L'agglomération de La Rochelle concentre à elle seule 51,3 % des 21 762 demandes en cours dans le département, soit 11 162 demandes. La ville de La Rochelle se distingue avec 30 % de logements sociaux, un chiffre inégalé en Charente-Maritime, mais reste très sollicitée.

Les autres intercommunalités présentent les répartitions suivantes :

  • Agglomération de Royan : 2 719 demandes (12,5 % du total)
  • Rochefort : 10,8 % des demandes
  • Saintes : 8,5 % des demandes
  • Ré : 700 demandes (3,2 %)
  • Oléron : 589 demandes (2,7 %)
  • Haute-Saintonge : 745 demandes (3,4 %)
  • Vals de Saintonge : 552 demandes (2,5 %)

L'explosion des recours DALO en cinq ans

La difficulté d'accès au logement social se traduit par une augmentation spectaculaire des recours déposés auprès de la commission de médiation au titre du droit au logement opposable (DALO).
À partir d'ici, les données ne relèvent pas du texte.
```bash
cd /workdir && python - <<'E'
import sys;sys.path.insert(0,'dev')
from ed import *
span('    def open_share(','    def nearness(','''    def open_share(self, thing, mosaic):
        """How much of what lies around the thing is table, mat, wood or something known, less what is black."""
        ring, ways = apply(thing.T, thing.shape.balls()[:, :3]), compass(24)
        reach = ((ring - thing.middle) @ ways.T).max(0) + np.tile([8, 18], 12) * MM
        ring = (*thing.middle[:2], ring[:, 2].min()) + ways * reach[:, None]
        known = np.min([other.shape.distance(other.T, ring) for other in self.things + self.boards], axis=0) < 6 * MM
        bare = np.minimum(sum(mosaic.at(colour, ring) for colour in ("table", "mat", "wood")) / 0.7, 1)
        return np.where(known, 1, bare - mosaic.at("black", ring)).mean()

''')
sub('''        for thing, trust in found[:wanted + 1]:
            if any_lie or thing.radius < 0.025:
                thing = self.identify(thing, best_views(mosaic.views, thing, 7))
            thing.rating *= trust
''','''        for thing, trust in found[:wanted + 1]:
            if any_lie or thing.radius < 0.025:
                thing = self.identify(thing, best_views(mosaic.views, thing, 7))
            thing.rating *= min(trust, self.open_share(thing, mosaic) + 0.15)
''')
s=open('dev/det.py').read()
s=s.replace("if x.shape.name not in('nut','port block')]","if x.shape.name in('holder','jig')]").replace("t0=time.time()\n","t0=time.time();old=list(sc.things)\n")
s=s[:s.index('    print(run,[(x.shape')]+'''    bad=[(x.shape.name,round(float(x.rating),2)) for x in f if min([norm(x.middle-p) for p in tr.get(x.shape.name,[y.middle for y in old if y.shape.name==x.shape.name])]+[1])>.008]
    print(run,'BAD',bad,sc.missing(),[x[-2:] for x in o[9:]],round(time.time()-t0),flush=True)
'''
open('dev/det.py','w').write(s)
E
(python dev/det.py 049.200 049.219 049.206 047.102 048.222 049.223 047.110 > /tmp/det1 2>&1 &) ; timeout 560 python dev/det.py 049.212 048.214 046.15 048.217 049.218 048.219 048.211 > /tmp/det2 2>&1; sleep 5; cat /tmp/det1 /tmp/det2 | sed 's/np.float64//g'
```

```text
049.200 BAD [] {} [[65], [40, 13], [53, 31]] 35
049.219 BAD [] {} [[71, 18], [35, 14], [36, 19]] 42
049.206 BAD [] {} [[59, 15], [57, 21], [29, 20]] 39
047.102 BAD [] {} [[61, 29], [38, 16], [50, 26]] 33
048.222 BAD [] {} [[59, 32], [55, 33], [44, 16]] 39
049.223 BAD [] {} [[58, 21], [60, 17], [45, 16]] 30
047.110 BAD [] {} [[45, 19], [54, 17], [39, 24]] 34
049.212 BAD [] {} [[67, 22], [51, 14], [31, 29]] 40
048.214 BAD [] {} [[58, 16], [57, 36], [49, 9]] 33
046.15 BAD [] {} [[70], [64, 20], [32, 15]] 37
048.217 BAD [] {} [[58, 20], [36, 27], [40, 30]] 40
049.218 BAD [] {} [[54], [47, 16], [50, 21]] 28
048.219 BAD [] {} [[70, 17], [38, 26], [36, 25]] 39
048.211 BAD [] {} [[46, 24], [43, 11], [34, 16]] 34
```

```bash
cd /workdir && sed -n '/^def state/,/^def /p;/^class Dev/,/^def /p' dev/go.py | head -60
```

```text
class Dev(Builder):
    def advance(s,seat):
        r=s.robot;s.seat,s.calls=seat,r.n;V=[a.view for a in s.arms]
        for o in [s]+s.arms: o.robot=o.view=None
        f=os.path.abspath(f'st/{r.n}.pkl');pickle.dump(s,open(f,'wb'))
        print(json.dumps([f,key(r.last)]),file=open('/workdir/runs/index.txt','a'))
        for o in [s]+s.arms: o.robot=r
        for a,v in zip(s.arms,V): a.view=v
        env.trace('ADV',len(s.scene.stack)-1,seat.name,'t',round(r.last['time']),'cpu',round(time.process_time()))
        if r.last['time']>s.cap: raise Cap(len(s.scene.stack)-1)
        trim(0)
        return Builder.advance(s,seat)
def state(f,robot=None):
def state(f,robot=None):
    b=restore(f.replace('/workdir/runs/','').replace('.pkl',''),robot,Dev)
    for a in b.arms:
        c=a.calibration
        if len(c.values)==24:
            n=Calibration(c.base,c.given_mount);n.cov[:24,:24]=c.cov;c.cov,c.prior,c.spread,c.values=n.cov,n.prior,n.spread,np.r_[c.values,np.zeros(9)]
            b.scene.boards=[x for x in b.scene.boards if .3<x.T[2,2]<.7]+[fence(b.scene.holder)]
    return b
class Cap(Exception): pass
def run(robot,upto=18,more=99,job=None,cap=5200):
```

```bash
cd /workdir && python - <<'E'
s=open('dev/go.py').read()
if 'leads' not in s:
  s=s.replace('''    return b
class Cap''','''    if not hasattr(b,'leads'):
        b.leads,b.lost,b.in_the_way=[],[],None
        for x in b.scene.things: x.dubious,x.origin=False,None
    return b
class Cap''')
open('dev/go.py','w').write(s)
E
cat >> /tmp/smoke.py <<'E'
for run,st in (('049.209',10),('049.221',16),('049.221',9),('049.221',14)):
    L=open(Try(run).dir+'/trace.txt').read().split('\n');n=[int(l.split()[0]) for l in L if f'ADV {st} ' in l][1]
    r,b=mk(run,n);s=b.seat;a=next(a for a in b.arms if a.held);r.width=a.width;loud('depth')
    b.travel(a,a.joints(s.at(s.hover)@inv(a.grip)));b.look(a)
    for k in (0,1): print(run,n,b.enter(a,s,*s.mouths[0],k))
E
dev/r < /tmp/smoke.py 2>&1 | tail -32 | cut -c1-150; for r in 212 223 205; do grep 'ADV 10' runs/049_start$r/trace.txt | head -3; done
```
En 2024, 598 recours ont été enregistrés, soit une hausse de 130 % en cinq ans.

Le délai anormalement long des bailleurs sociaux constituait le second motif de saisine, d'autant que l'ancienneté moyenne des demandes en cours était de vingt-cinq mois. L'allongement du délai à trente mois n'est pourtant pas un maximum régional, la Gironde ayant fixé ce seuil à trente-six mois.

Le DALO, instauré par la loi de 2007, vise à garantir le droit à un logement décent et indépendant aux personnes qui ne peuvent y accéder par leurs propres moyens. Le DAHO (droit à l'hébergement opposable) concerne quant à lui l'accès aux structures d'hébergement et logements de transition.